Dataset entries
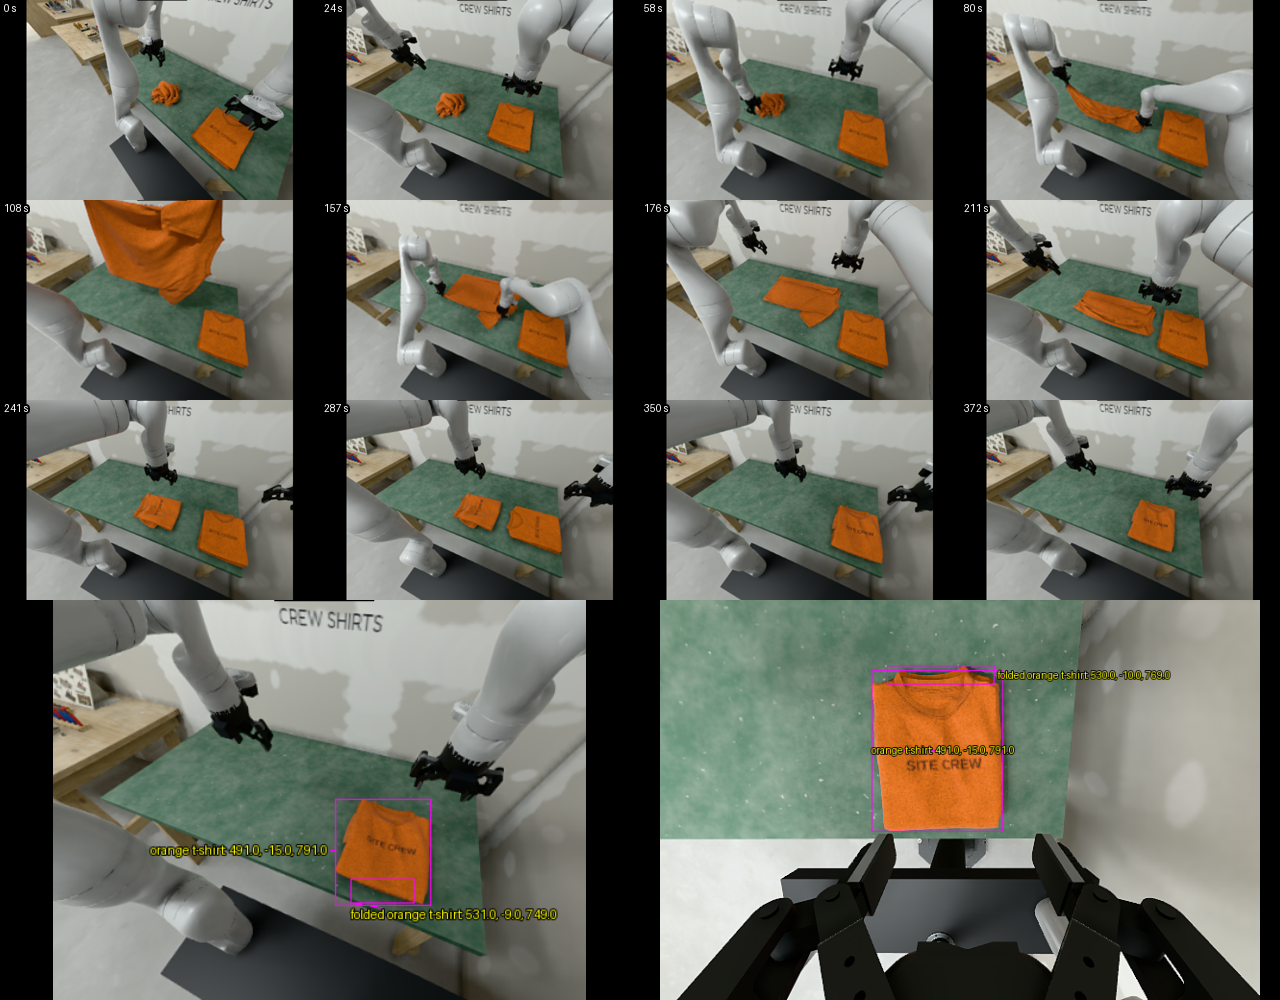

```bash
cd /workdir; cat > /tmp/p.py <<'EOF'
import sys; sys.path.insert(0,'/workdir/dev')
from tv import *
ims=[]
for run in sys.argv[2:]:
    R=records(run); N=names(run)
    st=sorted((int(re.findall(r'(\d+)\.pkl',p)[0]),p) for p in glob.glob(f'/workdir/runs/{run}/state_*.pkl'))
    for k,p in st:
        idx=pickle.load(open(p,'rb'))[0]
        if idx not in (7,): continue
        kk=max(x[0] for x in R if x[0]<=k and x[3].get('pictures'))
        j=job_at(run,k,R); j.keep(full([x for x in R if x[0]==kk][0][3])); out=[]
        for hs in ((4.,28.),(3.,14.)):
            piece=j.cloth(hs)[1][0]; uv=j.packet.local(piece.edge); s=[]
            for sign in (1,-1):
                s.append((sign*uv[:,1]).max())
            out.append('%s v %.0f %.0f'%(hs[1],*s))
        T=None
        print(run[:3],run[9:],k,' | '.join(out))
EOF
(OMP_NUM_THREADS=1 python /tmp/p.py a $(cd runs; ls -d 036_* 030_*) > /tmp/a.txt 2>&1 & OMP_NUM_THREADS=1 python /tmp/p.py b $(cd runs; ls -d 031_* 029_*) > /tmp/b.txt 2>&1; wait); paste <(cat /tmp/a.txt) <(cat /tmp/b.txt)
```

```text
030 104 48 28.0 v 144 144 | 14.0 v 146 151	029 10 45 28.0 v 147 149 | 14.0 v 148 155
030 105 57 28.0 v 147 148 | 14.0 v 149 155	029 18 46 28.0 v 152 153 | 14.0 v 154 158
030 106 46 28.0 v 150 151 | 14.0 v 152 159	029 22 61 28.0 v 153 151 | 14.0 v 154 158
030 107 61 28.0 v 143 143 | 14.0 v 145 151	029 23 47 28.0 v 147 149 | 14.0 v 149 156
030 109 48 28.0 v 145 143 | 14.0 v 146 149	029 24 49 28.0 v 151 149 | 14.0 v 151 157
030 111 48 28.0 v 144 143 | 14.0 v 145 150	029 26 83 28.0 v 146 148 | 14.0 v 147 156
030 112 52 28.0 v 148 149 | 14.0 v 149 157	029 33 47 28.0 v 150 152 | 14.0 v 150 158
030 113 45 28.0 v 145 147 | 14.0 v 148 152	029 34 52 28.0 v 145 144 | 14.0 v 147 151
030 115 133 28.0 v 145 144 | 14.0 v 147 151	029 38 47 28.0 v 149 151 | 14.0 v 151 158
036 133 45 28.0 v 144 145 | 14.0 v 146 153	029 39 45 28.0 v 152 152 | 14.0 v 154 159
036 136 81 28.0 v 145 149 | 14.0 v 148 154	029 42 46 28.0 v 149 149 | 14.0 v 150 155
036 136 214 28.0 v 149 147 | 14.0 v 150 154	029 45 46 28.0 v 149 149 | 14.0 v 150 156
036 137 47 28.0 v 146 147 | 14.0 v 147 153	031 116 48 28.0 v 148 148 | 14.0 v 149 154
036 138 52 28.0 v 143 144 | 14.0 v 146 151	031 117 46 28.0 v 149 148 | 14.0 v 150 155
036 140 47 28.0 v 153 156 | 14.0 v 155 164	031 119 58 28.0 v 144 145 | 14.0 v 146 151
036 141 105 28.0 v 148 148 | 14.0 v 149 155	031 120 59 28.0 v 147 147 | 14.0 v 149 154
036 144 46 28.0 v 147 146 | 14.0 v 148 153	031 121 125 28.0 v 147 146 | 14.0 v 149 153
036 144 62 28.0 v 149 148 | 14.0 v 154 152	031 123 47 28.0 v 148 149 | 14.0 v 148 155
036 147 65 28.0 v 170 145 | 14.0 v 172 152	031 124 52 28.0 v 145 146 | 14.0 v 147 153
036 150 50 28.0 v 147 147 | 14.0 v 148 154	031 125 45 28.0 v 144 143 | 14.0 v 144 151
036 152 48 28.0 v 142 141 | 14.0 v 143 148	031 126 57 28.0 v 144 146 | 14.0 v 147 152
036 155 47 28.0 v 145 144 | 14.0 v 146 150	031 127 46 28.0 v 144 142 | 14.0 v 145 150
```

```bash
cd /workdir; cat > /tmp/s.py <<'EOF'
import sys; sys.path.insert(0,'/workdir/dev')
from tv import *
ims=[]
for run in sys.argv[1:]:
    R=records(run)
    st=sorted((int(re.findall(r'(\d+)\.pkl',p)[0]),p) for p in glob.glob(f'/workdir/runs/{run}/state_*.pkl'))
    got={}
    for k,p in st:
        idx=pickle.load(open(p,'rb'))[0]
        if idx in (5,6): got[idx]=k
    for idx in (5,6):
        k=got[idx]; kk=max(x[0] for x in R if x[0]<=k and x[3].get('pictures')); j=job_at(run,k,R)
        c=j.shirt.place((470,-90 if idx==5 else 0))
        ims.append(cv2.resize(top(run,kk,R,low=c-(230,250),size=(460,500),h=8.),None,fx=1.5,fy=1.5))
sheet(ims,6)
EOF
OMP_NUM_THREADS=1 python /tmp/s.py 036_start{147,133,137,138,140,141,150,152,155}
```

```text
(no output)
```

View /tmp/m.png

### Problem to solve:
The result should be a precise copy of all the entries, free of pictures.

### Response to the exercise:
```bash
cd /workdir; cat > /tmp/p.py <<'EOF'
import sys; sys.path.insert(0,'/workdir/dev')
from tv import *
ims=[]
for run in sys.argv[2:]:
    R=records(run); N=names(run)
    st=sorted((int(re.findall(r'(\d+)\.pkl',p)[0]),p) for p in glob.glob(f'/workdir/runs/{run}/state_*.pkl'))
    for k,p in st:
        idx=pickle.load(open(p,'rb'))[0]
        if idx not in (7,): continue
        kk=max(x[0] for x in R if x[0]<=k and x[3].get('pictures'))
        j=job_at(run,k,R); j.keep(full([x for x in R if x[0]==kk][0][3])); out=[]
        for hs in ((4.,28.),(3.,14.)):
            piece=j.cloth(hs)[1][0]; uv=j.packet.local(piece.edge); s=[]
            for sign in (1,-1):
                s.append((sign*uv[:,1]).max())
            out.append('%s v %.0f %.0f'%(hs[1],*s))
        T=None
        print(run[:3],run[9:],k,' | '.join(out))
EOF
(OMP_NUM_THREADS=1 python /tmp/p.py a $(cd runs; ls -d 036_* 030_*) > /tmp/a.txt 2>&1 & OMP_NUM_THREADS=1 python /tmp/p.py b $(cd runs; ls -d 031_* 029_*) > /tmp/b.txt 2>&1; wait); paste <(cat /tmp/a.txt) <(cat /tmp/b.txt)
```

```text
030 104 48 28.0 v 144 144 | 14.0 v 146 151	029 10 45 28.0 v 147 149 | 14.0 v 148 155
030 105 57 28.0 v 147 148 | 14.0 v 149 155	029 18 46 28.0 v 152 153 | 14.0 v 154 158
030 106 46 28.0 v 150 151 | 14.0 v 152 159	029 22 61 28.0 v 153 151 | 14.0 v 154 158
030 107 61 28.0 v 143 143 | 14.0 v 145 151	029 23 47 28.0 v 147 149 | 14.0 v 149 156
030 109 48 28.0 v 145 143 | 14.0 v 146 149	029 24 49 28.0 v 151 149 | 14.0 v 151 157
030 111 48 28.0 v 144 143 | 14.0 v 145 150	029 26 83 28.0 v 146 148 | 14.0 v 147 156
030 112 52 28.0 v 148 149 | 14.0 v 149 157	029 33 47 28.0 v 150 152 | 14.0 v 150 158
030 113 45 28.0 v 145 147 | 14.0 v 148 152	029 34 52 28.0 v 145 144 | 14.0 v 147 151
030 115 133 28.0 v 145 144 | 14.0 v 147 151	029 38 47 28.0 v 149 151 | 14.0 v 151 158
036 133 45 28.0 v 144 145 | 14.0 v 146 153	029 39 45 28.0 v 152 152 | 14.0 v 154 159
036 136 81 28.0 v 145 149 | 14.0 v 148 154	029 42 46 28.0 v 149 149 | 14.0 v 150 155
036 136 214 28.0 v 149 147 | 14.0 v 150 154	029 45 46 28.0 v 149 149 | 14.0 v 150 156
036 137 47 28.0 v 146 147 | 14.0 v 147 153	031 116 48 28.0 v 148 148 | 14.0 v 149 154
036 138 52 28.0 v 143 144 | 14.0 v 146 151	031 117 46 28.0 v 149 148 | 14.0 v 150 155
036 140 47 28.0 v 153 156 | 14.0 v 155 164	031 119 58 28.0 v 144 145 | 14.0 v 146 151
036 141 105 28.0 v 148 148 | 14.0 v 149 155	031 120 59 28.0 v 147 147 | 14.0 v 149 154
036 144 46 28.0 v 147 146 | 14.0 v 148 153	031 121 125 28.0 v 147 146 | 14.0 v 149 153
036 144 62 28.0 v 149 148 | 14.0 v 154 152	031 123 47 28.0 v 148 149 | 14.0 v 148 155
036 147 65 28.0 v 170 145 | 14.0 v 172 152	031 124 52 28.0 v 145 146 | 14.0 v 147 153
036 150 50 28.0 v 147 147 | 14.0 v 148 154	031 125 45 28.0 v 144 143 | 14.0 v 144 151
036 152 48 28.0 v 142 141 | 14.0 v 143 148	031 126 57 28.0 v 144 146 | 14.0 v 147 152
036 155 47 28.0 v 145 144 | 14.0 v 146 150	031 127 46 28.0 v 144 142 | 14.0 v 145 150
```

```bash
cd /workdir; cat > /tmp/s.py <<'EOF'
import sys; sys.path.insert(0,'/workdir/dev')
from tv import *
ims=[]
for run in sys.argv[1:]:
    R=records(run)
    st=sorted((int(re.findall(r'(\d+)\.pkl',p)[0]),p) for p in glob.glob(f'/workdir/runs/{run}/state_*.pkl'))
    got={}
    for k,p in st:
        idx=pickle.load(open(p,'rb'))[0]
        if idx in (5,6): got[idx]=k
    for idx in (5,6):
        k=got[idx]; kk=max(x[0] for x in R if x[0]<=k and x[3].get('pictures')); j=job_at(run,k,R)
        c=j.shirt.place((470,-90 if idx==5 else 0))
        ims.append(cv2.resize(top(run,kk,R,low=c-(230,250),size=(460,500),h=8.),None,fx=1.5,fy=1.5))
sheet(ims,6)
EOF
OMP_NUM_THREADS=1 python /tmp/s.py 036_start{147,133,137,138,140,141,150,152,155}
```

```text
(no output)
```

View /tmp/m.png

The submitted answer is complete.